Во время этой операции пришел доктор Белов.
– Я нужен? – спросил он.
Юлия Дмитриевна бросила на него грозный взгляд. Он робко подошел, вытянув шею, всматривался в раненого… На другом столе в обмывочной лежала женщина.
– Мальчика – в кригеровский одиннадцать, – сказал доктор сестре Смирновой, которая вошла за ним. – Женщину…
– Женщину не надо, – сказала Ольга Михайловна, военфельдшер, ассистировавшая у второго стола. Она сняла маску с лица женщины. Широкое, чуть скуластое славянское лицо. Соболиные брови. Прекрасный рот. На носу коричневая полоска от веснушек…
– Поздно, – сказал хирург.
Вдруг его бросило на другой стол, на мальчика, а мальчика бросило на пол, и упали все, кроме Юлии Дмитриевны, которая отлетела к двери перевязочной и удержалась, ухватившись за кованую вешалку для полотенца. Посыпалась со стен и потолка белая эмалевая краска. Кусок рамы откололся и ткнул Юлию Дмитриевну острым концом в висок.
– Это очень близко где-то, – сказал доктор Белов.
– Очень, – поднимая мальчика, подтвердила Юлия Дмитриевна. – Я думаю, что это прямое попадание в наш поезд.
Бойцы Кострицын и Медведев вбежали в вагон-аптеку с двух концов, крича:
– Четырнадцатый вагон горит! Где начальник?
Начальник был уже на полотне и со всех ног бежал к горящему вагону.
Горело жарко – сухое дерево, сухая краска. Какое счастье, что в вагоне еще не было раненых. Цел ли персонал? Цел, цел: вон Надя – нагнулась, отплевывается… Кровь у нее на халате.
– Надя, ты что – ранена?
– Ой, что вы, товарищ начальник. Это я губу разбила об полку.
– А Кострицын жив?
– Жив, пошел за вами…
Вон он бежит, Кострицын. Ведро с водой в руке. Что тут сделаешь с ведром… И Медведев за ним.
А вон с другой стороны идут Кравцов и Низвецкий. Идут, словно у них колени перебитые.
– Живей, ребята, живей! – закричал доктор.
Низвецкий побежал рысью. Кравцов не прибавил шагу, приближался, засунув руки в карманы штанов.
– Тащи, ребята, воду, – волновался доктор. – Зовите всех, будем заливать.
– Где вода-то? – спросил Кравцов небрежно.
– Вода? В баках вода. В паровозе вода…
– Это ерунда, а не вода, – сказал Кравцов и вдруг заорал:
– Эй! Отцепляй вагон! Дураки, динама рядом, а они раззявили рот! Эй, милый, – сказал он, схватив за полу проходившего мимо смазчика, – помоги как специалист.

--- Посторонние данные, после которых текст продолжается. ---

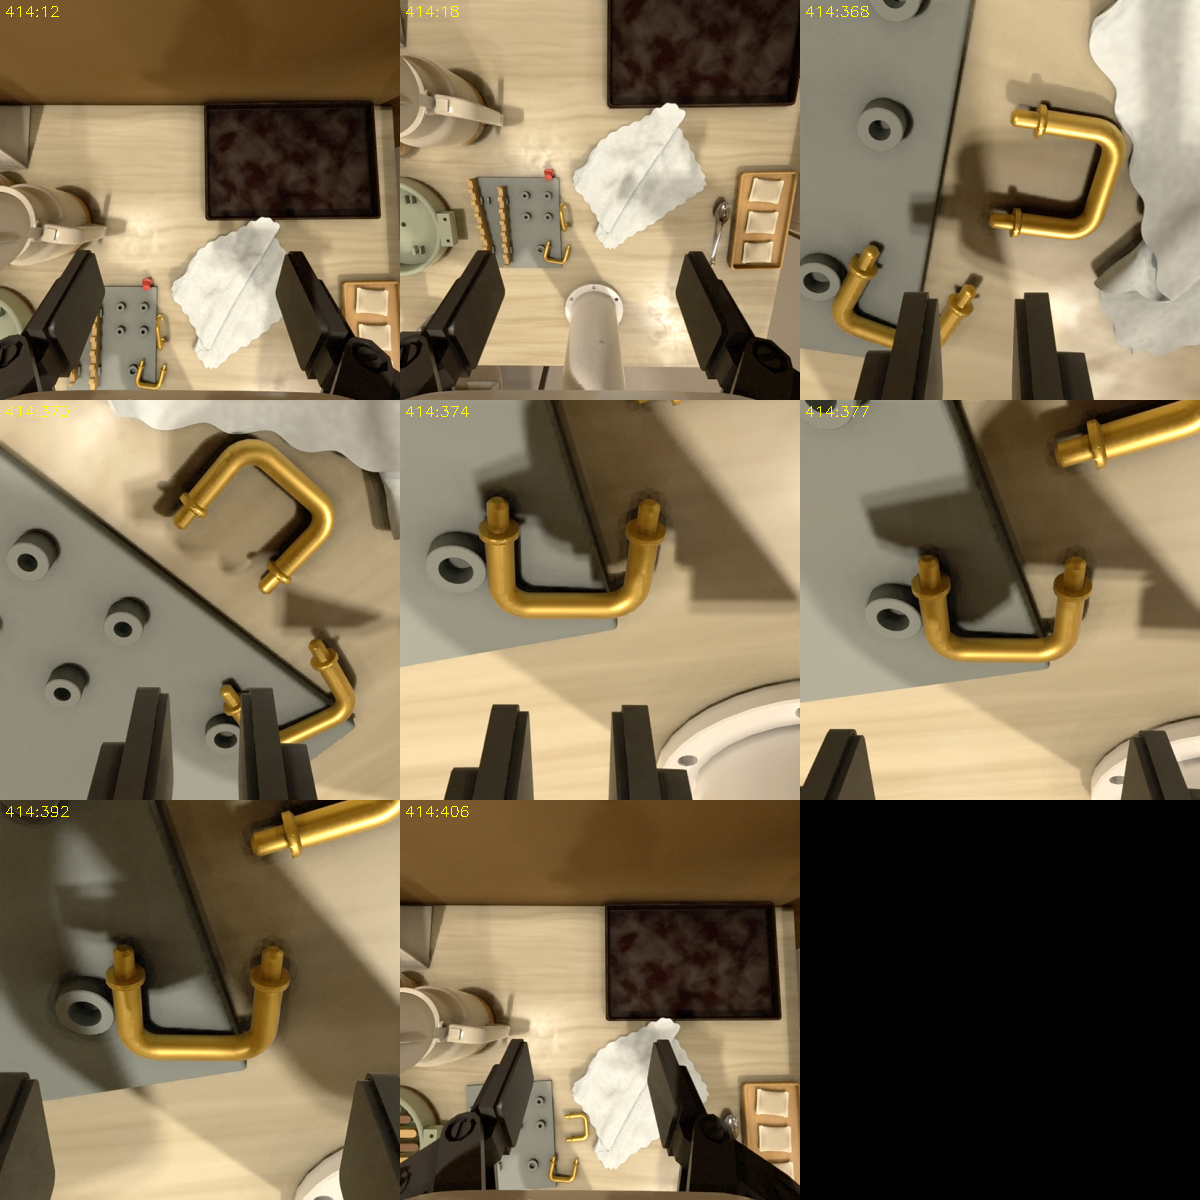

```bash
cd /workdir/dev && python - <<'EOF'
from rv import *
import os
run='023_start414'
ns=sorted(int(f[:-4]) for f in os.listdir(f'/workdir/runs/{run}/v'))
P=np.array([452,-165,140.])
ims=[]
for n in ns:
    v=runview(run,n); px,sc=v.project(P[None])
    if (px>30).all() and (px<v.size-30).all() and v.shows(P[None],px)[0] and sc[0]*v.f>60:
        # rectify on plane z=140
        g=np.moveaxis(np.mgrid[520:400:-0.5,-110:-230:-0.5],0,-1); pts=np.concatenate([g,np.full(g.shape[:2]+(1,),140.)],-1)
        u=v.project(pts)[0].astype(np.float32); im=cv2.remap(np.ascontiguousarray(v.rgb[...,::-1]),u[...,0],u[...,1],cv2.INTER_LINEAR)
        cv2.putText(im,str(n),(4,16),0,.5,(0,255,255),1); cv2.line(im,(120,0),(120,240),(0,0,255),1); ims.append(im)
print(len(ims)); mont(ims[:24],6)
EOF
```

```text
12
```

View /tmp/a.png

Необходимо выключить вагончик.
– Еще чего! – сказал смазчик. – Сотни вагонов пропали, а я чепуху такую-растакую буду отцеплять.

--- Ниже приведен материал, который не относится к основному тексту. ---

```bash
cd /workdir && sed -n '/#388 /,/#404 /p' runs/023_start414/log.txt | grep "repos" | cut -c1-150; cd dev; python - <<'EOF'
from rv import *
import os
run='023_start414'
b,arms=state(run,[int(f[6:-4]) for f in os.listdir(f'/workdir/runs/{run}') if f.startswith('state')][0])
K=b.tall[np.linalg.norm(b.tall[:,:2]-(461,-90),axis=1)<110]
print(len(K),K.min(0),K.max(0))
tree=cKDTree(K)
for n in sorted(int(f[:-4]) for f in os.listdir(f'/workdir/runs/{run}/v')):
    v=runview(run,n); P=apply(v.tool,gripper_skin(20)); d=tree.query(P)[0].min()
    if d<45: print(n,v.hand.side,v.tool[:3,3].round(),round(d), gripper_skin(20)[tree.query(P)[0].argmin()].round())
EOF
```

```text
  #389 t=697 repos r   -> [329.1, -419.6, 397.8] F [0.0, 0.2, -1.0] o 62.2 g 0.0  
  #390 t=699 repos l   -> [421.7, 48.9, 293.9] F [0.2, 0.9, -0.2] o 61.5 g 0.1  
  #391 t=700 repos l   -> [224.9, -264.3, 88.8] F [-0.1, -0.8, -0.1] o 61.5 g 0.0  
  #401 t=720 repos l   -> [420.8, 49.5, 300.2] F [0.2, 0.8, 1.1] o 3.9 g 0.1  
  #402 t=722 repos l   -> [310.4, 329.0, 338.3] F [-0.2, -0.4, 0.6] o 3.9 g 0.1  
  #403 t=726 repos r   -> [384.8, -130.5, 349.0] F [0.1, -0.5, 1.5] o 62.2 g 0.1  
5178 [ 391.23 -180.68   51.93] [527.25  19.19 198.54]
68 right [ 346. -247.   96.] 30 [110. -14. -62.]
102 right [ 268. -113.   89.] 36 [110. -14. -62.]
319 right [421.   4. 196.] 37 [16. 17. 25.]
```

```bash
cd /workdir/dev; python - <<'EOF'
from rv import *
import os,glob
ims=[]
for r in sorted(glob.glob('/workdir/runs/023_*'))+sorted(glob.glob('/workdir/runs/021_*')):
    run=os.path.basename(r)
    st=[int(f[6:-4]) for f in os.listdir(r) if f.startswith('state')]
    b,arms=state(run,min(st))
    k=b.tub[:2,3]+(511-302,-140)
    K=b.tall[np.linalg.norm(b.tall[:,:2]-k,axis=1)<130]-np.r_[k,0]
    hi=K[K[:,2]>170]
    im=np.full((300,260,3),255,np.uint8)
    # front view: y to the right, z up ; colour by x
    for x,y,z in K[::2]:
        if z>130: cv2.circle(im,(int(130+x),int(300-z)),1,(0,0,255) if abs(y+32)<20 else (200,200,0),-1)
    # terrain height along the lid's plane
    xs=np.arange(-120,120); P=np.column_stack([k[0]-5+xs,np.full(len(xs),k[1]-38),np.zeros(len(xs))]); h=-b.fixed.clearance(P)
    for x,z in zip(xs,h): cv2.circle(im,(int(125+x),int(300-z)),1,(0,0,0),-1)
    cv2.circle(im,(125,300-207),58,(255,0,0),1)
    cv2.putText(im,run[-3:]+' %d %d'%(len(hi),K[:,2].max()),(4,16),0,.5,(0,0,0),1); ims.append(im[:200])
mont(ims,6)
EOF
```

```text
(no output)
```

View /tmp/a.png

– Необходимо, радость, – сказал Кравцов. – Тут раненые, тут – динама. Нет другого исхода, как отцепить.
– Матери вели отцеплять под бомбами, – сказал смазчик.
– А вот я тебе велю! – сказал Кравцов, выкатив глаза, и ударил смазчика по уху. Доктор оцепенел от неожиданности… Смазчик ударил Кравцова ногой в живот. Кравцов ударил смазчика по затылку. Смазчик еще раз выругался и полез отцеплять горящий вагон. Откуда-то явился кондуктор, запачканный землей; верно, лежал где-нибудь по соседству в воронке. Горящий вагон отвели подальше и стали заливать водой из паровоза.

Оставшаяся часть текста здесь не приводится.